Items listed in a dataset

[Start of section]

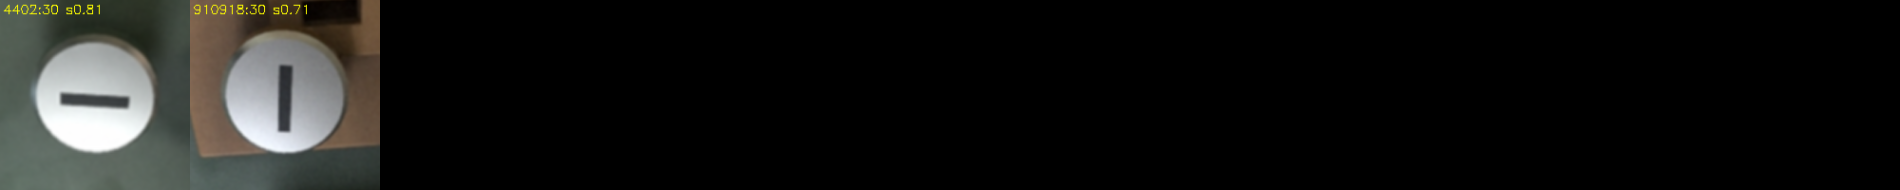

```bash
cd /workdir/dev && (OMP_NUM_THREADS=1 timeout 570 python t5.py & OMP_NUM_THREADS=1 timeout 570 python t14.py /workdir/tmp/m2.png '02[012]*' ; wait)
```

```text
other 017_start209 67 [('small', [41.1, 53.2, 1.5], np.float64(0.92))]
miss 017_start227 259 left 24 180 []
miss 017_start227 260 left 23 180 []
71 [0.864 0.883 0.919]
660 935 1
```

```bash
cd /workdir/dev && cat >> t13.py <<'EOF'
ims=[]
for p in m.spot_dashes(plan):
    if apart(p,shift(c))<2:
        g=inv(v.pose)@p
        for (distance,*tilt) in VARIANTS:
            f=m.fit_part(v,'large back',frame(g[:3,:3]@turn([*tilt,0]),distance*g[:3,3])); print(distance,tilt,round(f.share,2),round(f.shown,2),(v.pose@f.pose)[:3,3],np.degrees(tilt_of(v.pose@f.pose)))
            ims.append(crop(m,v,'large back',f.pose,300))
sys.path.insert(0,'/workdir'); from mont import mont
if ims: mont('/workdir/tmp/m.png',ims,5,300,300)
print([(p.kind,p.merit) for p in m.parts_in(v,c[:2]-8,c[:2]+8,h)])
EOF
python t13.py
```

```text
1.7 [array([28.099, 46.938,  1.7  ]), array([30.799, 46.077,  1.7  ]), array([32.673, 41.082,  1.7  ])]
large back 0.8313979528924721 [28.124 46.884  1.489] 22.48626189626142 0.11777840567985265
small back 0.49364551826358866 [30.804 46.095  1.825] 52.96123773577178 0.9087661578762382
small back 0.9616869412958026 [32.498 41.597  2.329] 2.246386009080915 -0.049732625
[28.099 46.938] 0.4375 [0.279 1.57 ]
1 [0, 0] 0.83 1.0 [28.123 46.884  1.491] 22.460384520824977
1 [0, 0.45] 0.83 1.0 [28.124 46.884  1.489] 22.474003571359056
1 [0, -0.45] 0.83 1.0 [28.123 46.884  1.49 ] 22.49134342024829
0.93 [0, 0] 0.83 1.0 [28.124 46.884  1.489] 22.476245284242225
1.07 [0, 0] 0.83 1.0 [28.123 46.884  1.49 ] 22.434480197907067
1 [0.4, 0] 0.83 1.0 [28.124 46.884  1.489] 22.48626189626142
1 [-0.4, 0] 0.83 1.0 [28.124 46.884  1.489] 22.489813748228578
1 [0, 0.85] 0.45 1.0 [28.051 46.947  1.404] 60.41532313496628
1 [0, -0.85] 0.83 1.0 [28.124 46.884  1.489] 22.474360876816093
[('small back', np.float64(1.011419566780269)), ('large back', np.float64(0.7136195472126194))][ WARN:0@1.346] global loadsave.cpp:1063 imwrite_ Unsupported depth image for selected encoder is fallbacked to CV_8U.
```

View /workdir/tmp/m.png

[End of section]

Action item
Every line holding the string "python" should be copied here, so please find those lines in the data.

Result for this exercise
cd /workdir/dev && (OMP_NUM_THREADS=1 timeout 570 python t5.py & OMP_NUM_THREADS=1 timeout 570 python t14.py /workdir/tmp/m2.png '02[012]*' ; wait)
python t13.py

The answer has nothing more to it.